Yarn and Fabric: De-stocking Becomes the Industry Theme

Yarn market weakness is comprehensive. Cotton yarn maintains its off-season pattern, with mill quotes largely unchanged but traders offering discounts widely, keeping actual transaction prices low. Finished yarn inventories are slowly accumulating, downstream weaving mill operating rates are declining, and grey fabric inventory pressure is increasing. Autumn/winter orders have not yet materialized, and mills are generally cautious about the outlook. Vortex-spun yarn, melange yarn, and differentiated yarn similarly face order reductions and shipment slowdowns, with conventional varieties under particular destocking pressure. Differentiated yarn mills maintain full capacity utilization, but order continuity is poor, new orders are small and scattered, price competition is fierce, and profits are further squeezed.

The fabric market reaction is more direct. Plain grey fabric shipments are clearly slowing, orders are mostly small batches with quick turnaround, new orders are scarce, finished product inventories are building, and weaving mill operational pressure is increasing. The yarn-dyed fabric market is also slowing, with raw cotton prices down about 300 yuan/ton and cotton yarn prices hard to maintain, especially high-count combed cotton yarn down about 180 yuan/ton. Fabric product prices are partially loosening, leaving thin profit margins. The denim market faces dual domestic and international pressure: in late June, the ex-factory price of 10s open-end cotton yarn for denim hovered around 14,600 yuan/ton, but both domestic and export orders are shrinking, mill operating rates are falling, finished product shipments are slow, and companies are accelerating destocking. The strengthening US dollar index adds export environment uncertainty, with industry players closely monitoring export trends.

Industrial Impact and Medium-term Outlook

The core contradiction in the current cotton textile market is the overlay of 'de-stocking' pains and raw material volatility. From an industrial chain transmission perspective, upstream raw material price fluctuations have failed to stimulate downstream purchasing willingness; instead, weak terminal demand has exacerbated wait-and-see sentiment. This negative feedback loop of 'the more prices fall, the less people buy' is prolonging inventory digestion cycles.

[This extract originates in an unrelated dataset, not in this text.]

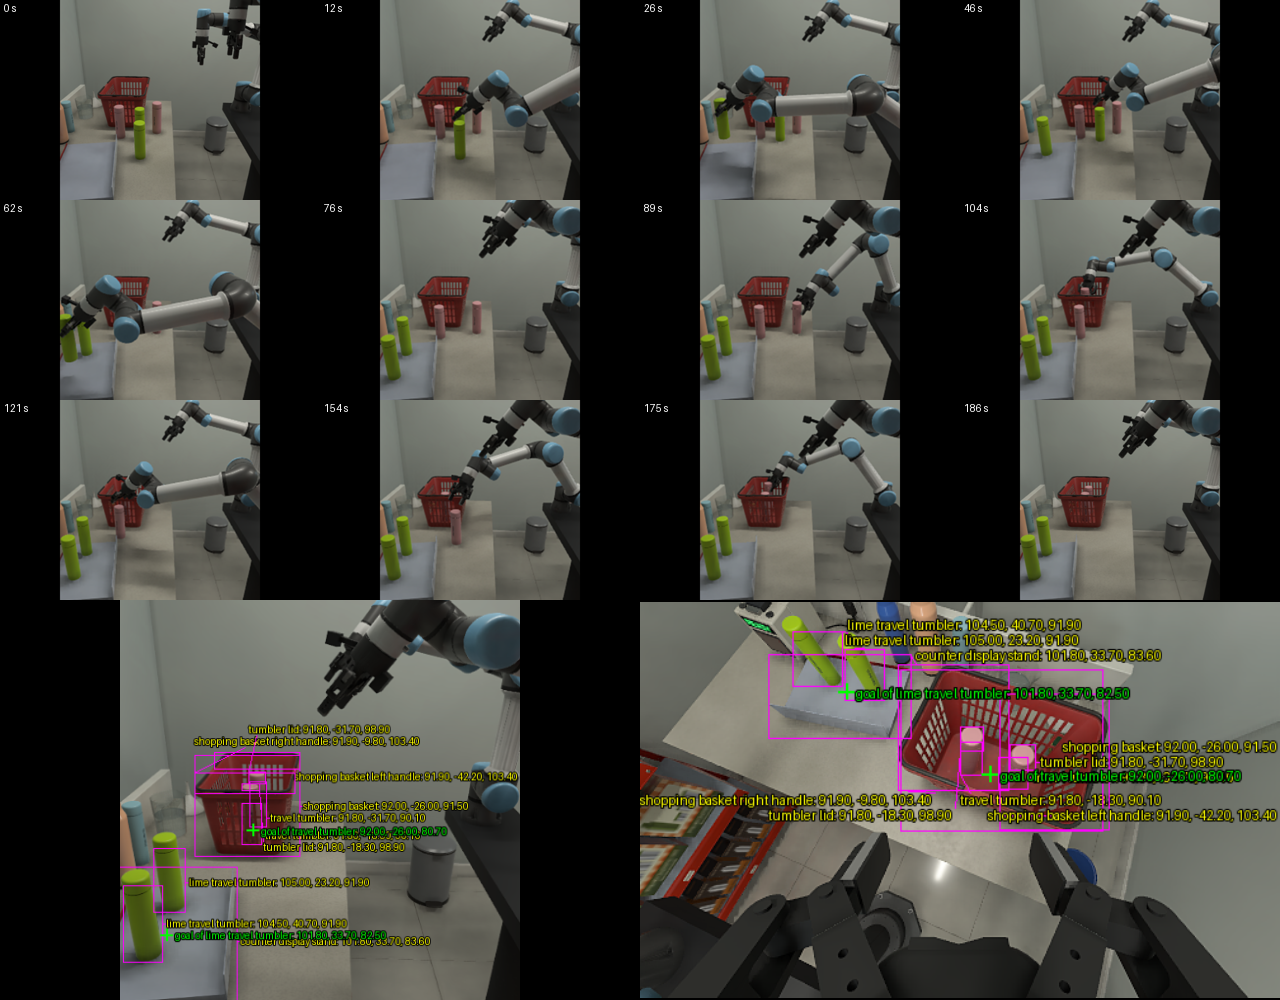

For textile mills, short-term coping strategies can only focus on cost control and cash flow management: reduce raw material inventory holdings, optimize product mix, and cut non-essential expenses.

Medium-term, the market needs two conditions to exit the adjustment phase: first, raw material prices must stabilize to provide a stable cost expectation downstream; second, terminal consumption must show substantive recovery signals, especially the release of autumn/winter orders. Current data suggests cotton prices will likely continue range-bound trading, polyester staple fiber needs to wait for oil price stabilization before demand restocking, and viscose staple fiber will remain in tight balance. The real turning point may come at the end of Q3, when if autumn/winter orders are released as expected, the industry could see a restocking wave.

Practical Recommendations

For Procurement Managers - Adopt a phased point-price strategy for cotton purchases, gradually building positions below 15,600 yuan/ton on the Zhengzhou exchange, avoiding chasing rallies. - For polyester staple fiber, wait for price stabilization, then focus on restocking opportunities around 6,900 yuan/ton, with short-term price-lock agreements with suppliers. - Given tight viscose staple fiber supply, lock monthly quotas with factories in advance to avoid forced cost increases from spot purchases.

For Foreign Trade Companies - Closely monitor the US dollar index trend, using forward foreign exchange contracts to lock in exchange rate risk and prevent export profits from being eroded by currency fluctuations. - For categories like denim that are sensitive to export environment uncertainty, consider expanding into emerging markets such as Southeast Asia and the Middle East to diversify trade risk. - In order negotiations, adopt a floating pricing model of 'raw material cost + processing fee' to partially transfer raw material price volatility risk to downstream customers.